India Inc. on Friday said the RBI’s surprise move to slash key interest rates will provide a much-needed respite to small businesses and also revive demand.
The industry said more support will be required on an ongoing basis both from the Reserve Bank of India and the Indian government to stimulate economic growth amid the COVID-19 pandemic.
The Reserve Bank unexpectedly slashed benchmark interest rates to their lowest levels since 2000, and extended the moratorium on repayment of loans for three months to ramp up support for the economy which is likely to contract for the first time in over four decades.

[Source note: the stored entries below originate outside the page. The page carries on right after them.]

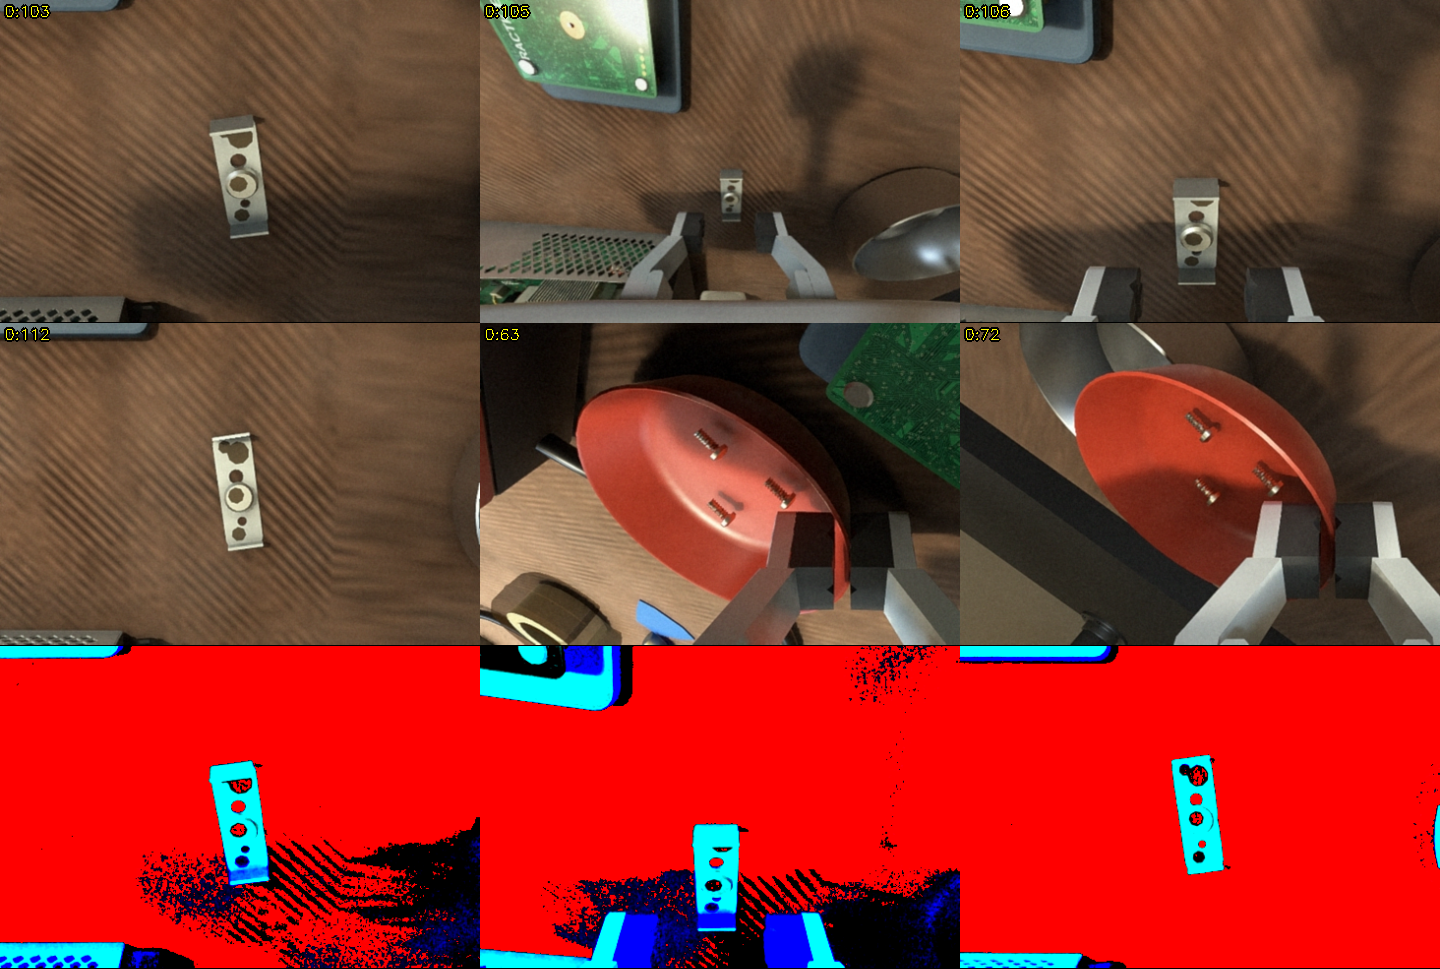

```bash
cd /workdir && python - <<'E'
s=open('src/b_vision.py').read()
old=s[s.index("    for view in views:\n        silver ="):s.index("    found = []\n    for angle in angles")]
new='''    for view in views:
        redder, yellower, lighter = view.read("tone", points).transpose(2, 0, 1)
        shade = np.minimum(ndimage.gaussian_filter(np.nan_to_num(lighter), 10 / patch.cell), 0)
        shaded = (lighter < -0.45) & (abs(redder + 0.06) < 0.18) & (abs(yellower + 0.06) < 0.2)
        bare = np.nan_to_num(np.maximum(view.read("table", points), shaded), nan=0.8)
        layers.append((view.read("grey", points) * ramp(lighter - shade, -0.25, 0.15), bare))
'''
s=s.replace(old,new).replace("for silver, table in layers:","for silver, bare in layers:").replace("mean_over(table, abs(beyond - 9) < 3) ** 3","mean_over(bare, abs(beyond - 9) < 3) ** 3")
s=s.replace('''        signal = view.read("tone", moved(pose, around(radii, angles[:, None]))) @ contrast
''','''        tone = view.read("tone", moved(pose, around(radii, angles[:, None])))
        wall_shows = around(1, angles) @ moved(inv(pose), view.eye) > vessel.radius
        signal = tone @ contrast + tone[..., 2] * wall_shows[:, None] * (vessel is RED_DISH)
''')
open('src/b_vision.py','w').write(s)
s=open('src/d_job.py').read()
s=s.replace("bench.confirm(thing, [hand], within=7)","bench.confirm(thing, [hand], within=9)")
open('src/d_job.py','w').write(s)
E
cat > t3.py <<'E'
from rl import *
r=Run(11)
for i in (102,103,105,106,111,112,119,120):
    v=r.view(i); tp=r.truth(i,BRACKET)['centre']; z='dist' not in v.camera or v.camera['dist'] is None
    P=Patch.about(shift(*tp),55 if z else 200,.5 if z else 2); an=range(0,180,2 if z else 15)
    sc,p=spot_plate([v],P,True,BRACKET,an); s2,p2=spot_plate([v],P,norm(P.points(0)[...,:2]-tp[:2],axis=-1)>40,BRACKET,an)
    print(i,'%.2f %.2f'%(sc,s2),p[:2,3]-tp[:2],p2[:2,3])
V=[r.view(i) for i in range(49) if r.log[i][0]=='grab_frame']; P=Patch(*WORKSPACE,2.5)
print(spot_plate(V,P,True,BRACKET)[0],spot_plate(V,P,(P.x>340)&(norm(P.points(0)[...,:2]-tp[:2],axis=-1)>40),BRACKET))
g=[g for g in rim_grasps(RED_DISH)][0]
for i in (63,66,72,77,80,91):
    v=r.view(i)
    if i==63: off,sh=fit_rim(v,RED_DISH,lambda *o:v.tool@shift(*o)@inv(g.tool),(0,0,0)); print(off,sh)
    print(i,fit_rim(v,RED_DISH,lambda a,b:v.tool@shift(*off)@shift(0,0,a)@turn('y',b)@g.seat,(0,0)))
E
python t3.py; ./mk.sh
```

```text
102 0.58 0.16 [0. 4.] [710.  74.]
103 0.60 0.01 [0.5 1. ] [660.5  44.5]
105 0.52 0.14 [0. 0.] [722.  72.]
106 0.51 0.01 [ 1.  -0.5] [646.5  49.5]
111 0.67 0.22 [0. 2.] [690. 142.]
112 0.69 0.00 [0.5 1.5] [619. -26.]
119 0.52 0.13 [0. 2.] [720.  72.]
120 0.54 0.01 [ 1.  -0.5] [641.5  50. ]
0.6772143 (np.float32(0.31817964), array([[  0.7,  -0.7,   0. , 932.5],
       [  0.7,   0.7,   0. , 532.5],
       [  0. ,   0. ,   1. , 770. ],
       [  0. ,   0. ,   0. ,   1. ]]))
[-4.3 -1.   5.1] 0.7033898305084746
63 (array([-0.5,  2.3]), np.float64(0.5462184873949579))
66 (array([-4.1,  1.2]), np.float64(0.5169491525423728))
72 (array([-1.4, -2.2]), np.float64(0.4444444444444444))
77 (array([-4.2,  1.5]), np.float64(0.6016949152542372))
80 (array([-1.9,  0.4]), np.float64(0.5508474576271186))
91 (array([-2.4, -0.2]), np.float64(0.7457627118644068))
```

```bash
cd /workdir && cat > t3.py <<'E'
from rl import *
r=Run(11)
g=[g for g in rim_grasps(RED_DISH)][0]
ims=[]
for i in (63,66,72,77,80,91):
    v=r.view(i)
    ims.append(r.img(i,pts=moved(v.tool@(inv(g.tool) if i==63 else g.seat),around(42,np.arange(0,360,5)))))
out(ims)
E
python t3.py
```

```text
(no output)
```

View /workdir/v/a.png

The benchmark repurchase (repo) rate was cut by 40 basis points to 4 percent, the lowest since the benchmark came into being in 2000, Governor Shaktikanta Das said.
CII Director General Chandrajit Banerjee said the RBI should also consider extending this moratorium to NBFCs for their repayment to banks, without which the NBFCs sector is facing acute distress.
“Another move the RBI should consider is to allow one-time restructuring of loans to relieve stressed businesses. Group exposure limit for lenders to corporates to 30 percent from 25 percent is a welcome move too, as it is expected to help banks meet the borrowing requirements of the private sector,” Banerjee stated.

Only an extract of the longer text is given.